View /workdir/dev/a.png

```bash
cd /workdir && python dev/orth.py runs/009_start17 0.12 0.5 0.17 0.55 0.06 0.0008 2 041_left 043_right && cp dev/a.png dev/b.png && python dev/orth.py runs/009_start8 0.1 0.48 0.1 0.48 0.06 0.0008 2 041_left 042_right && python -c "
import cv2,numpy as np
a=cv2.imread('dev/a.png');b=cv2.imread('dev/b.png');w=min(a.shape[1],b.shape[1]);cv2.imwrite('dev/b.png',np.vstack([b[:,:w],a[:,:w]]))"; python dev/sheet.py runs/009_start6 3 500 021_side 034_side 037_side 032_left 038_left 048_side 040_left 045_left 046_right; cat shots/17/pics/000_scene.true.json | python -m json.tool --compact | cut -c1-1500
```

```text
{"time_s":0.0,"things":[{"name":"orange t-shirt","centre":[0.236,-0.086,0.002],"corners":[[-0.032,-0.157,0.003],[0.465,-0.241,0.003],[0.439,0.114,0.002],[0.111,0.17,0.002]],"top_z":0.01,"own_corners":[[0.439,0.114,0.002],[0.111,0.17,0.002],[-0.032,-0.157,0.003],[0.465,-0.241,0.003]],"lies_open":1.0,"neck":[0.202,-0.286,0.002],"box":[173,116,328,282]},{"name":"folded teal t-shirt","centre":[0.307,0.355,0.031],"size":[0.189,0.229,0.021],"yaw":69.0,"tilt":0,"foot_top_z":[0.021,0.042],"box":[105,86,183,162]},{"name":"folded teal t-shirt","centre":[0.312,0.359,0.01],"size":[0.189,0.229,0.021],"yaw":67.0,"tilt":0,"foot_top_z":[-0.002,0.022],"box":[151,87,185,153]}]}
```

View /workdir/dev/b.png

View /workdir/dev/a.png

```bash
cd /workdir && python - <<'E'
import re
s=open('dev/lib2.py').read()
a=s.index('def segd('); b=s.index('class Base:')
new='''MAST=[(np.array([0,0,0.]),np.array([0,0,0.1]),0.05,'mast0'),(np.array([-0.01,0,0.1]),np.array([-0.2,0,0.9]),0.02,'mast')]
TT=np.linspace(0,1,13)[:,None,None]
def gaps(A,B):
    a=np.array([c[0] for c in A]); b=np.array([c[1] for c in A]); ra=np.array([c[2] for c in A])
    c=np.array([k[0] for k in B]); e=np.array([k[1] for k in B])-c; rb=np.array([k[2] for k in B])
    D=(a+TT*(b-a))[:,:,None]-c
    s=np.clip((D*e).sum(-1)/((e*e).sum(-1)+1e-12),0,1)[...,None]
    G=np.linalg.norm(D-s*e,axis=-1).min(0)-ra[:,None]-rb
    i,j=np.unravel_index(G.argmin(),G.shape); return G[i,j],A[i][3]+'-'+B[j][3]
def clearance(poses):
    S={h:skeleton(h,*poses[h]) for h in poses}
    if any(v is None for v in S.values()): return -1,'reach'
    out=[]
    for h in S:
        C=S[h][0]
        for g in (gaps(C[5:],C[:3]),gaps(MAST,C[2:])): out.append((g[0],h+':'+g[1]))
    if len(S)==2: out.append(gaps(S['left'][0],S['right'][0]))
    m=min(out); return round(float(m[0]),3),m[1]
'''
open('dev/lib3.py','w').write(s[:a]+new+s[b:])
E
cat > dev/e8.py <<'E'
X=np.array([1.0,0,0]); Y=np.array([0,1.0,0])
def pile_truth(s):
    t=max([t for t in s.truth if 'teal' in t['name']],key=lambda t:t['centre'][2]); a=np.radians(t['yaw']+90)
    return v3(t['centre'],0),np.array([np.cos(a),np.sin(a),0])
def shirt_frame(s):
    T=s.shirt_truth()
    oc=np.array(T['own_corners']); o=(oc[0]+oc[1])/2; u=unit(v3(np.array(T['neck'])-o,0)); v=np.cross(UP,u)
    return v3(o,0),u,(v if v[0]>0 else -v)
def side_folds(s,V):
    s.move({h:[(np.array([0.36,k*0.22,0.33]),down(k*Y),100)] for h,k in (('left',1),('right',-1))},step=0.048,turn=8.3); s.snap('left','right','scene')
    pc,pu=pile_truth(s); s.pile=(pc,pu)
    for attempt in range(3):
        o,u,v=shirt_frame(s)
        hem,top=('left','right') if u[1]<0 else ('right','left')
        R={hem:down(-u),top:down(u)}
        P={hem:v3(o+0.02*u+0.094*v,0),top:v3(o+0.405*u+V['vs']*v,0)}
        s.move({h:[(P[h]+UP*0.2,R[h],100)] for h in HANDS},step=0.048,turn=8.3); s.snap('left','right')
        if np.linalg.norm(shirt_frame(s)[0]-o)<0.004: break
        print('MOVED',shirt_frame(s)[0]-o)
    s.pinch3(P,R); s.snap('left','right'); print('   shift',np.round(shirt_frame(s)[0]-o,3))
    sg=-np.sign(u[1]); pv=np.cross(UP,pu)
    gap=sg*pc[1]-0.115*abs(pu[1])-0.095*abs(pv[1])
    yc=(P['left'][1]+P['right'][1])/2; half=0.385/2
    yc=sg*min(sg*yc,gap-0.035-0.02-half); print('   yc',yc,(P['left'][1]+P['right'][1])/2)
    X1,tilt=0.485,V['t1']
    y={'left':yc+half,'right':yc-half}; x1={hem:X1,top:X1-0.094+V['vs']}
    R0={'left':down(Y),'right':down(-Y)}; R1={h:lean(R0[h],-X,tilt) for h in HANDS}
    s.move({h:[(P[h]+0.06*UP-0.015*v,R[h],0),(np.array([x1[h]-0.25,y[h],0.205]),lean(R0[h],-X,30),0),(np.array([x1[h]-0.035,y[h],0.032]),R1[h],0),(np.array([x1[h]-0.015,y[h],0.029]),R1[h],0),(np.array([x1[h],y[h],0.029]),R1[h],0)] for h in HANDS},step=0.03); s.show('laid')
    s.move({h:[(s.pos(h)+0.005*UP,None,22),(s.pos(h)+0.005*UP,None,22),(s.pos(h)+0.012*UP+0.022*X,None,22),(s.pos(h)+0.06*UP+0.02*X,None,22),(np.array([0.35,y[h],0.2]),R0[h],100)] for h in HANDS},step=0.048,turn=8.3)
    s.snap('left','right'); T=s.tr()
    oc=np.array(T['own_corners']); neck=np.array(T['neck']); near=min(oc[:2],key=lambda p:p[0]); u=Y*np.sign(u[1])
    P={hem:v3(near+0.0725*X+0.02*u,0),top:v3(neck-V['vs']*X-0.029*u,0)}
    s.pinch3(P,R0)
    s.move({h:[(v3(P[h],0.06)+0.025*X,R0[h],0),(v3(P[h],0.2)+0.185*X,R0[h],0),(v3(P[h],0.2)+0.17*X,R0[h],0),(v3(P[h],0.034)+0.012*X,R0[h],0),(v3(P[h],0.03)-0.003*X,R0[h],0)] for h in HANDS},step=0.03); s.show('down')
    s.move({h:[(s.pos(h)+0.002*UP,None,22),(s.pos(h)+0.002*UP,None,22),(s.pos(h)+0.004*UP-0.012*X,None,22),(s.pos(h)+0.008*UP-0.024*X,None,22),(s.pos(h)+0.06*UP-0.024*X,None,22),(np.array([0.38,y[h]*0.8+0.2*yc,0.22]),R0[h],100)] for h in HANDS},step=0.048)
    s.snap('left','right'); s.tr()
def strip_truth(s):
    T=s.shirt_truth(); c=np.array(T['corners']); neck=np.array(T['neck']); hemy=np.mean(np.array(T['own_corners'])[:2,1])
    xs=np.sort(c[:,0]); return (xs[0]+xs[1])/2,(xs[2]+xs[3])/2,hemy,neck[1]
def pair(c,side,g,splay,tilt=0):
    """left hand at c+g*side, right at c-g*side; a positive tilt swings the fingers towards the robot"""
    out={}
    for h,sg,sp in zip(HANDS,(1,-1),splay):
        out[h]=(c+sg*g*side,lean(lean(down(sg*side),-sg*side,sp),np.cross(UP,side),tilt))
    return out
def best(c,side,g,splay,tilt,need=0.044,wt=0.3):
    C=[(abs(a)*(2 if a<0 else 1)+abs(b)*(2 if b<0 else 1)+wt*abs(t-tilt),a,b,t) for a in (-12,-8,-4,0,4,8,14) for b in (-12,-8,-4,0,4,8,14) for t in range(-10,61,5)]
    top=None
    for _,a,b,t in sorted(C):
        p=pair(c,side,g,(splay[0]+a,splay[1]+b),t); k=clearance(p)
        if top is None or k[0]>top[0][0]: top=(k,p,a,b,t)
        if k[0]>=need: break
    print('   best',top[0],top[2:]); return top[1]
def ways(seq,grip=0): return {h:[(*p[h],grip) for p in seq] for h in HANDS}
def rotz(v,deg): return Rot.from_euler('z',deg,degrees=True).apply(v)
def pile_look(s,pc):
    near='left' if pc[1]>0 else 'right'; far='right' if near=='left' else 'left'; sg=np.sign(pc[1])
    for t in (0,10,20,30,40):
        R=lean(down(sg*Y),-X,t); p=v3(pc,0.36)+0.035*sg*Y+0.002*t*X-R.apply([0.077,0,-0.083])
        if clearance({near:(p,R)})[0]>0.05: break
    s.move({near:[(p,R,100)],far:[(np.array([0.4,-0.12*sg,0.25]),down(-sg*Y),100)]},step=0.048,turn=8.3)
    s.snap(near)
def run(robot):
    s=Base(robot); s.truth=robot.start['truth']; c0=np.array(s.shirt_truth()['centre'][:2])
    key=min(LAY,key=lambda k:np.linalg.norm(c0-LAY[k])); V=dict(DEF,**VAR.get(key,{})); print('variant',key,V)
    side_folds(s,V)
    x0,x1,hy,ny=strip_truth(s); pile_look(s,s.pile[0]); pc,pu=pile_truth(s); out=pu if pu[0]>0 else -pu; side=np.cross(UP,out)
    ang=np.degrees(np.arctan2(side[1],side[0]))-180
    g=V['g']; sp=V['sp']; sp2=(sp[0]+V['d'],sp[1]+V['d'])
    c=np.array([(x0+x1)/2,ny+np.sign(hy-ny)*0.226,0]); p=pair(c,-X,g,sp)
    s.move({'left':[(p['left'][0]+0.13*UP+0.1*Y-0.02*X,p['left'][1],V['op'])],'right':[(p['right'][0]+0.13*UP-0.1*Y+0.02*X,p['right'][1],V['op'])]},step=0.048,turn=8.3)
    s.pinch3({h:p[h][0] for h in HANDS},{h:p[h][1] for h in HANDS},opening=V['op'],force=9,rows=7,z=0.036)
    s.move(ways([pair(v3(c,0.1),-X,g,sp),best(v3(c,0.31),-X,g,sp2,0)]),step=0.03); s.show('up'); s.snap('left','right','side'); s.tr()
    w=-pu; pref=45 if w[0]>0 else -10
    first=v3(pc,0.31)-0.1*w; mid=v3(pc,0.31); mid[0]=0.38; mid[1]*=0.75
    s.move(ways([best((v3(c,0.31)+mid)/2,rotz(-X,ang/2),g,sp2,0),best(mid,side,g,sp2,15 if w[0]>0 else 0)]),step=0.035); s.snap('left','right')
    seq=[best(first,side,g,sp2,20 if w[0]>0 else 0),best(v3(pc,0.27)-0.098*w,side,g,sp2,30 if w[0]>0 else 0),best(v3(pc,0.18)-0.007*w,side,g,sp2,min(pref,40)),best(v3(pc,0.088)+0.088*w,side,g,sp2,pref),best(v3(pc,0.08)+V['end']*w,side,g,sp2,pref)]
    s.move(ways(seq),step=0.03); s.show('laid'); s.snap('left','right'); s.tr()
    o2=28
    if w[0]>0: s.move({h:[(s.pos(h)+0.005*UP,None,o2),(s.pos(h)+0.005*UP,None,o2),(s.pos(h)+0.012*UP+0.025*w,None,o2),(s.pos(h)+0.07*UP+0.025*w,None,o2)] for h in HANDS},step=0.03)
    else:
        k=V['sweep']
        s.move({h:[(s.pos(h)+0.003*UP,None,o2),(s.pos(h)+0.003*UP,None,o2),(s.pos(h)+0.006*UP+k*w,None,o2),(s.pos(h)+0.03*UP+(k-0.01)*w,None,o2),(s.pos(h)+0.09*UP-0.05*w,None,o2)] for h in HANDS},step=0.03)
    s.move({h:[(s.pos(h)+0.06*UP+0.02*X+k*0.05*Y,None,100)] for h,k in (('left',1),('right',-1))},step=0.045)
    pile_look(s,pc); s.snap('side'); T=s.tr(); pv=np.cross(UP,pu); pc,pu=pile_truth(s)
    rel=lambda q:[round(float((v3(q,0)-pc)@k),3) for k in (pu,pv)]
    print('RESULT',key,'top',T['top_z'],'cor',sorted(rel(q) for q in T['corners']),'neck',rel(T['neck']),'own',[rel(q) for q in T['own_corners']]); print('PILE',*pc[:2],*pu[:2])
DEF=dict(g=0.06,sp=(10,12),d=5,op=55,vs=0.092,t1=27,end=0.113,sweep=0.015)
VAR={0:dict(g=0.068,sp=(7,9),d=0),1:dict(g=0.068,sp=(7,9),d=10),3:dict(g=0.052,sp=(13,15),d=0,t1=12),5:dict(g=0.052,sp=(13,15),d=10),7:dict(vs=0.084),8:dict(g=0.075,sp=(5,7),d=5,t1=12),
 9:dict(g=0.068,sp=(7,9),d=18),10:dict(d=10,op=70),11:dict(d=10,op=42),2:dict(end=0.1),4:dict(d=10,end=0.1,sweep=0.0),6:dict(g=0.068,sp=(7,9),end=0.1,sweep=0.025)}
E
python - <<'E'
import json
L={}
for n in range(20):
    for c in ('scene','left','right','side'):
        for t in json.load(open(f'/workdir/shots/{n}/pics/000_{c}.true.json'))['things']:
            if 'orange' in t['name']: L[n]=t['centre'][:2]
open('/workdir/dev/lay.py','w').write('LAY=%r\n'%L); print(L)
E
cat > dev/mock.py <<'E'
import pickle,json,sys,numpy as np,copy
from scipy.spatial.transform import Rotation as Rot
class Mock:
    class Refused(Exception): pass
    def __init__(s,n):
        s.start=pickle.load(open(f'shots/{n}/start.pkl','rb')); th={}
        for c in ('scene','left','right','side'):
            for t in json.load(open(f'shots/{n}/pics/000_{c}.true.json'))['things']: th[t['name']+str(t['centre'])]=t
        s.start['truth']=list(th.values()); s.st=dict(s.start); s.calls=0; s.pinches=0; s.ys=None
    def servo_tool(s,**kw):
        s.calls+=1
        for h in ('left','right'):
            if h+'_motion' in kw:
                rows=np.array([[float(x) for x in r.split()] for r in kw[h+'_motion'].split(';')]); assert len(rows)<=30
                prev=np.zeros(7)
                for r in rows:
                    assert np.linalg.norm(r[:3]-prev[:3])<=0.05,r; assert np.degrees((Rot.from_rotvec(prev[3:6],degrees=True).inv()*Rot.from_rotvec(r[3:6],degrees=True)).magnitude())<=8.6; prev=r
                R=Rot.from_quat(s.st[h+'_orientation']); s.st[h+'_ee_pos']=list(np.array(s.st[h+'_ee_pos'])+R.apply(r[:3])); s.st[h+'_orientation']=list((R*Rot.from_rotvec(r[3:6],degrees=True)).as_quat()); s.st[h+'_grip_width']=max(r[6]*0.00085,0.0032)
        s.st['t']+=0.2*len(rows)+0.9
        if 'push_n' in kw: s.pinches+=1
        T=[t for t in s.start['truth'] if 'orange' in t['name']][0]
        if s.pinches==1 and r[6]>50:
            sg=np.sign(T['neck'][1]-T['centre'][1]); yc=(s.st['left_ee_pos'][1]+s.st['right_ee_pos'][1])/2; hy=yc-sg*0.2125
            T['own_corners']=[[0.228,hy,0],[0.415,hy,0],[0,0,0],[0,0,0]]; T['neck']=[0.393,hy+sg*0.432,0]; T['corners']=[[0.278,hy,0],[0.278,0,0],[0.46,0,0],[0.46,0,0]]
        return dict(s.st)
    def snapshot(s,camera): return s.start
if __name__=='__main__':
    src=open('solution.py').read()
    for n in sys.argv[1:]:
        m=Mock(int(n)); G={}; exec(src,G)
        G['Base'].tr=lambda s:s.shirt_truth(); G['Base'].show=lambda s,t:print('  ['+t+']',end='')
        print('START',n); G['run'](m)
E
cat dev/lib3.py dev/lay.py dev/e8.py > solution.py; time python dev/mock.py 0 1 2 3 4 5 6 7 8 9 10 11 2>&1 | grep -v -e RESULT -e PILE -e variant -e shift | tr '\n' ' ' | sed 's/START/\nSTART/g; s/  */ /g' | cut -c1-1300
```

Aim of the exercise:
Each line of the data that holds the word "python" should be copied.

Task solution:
cd /workdir && python dev/orth.py runs/009_start17 0.12 0.5 0.17 0.55 0.06 0.0008 2 041_left 043_right && cp dev/a.png dev/b.png && python dev/orth.py runs/009_start8 0.1 0.48 0.1 0.48 0.06 0.0008 2 041_left 042_right && python -c "
a=cv2.imread('dev/a.png');b=cv2.imread('dev/b.png');w=min(a.shape[1],b.shape[1]);cv2.imwrite('dev/b.png',np.vstack([b[:,:w],a[:,:w]]))"; python dev/sheet.py runs/009_start6 3 500 021_side 034_side 037_side 032_left 038_left 048_side 040_left 045_left 046_right; cat shots/17/pics/000_scene.true.json | python -m json.tool --compact | cut -c1-1500
cd /workdir && python - <<'E'
python - <<'E'
cat dev/lib3.py dev/lay.py dev/e8.py > solution.py; time python dev/mock.py 0 1 2 3 4 5 6 7 8 9 10 11 2>&1 | grep -v -e RESULT -e PILE -e variant -e shift | tr '\n' ' ' | sed 's/START/\nSTART/g; s/  */ /g' | cut -c1-1300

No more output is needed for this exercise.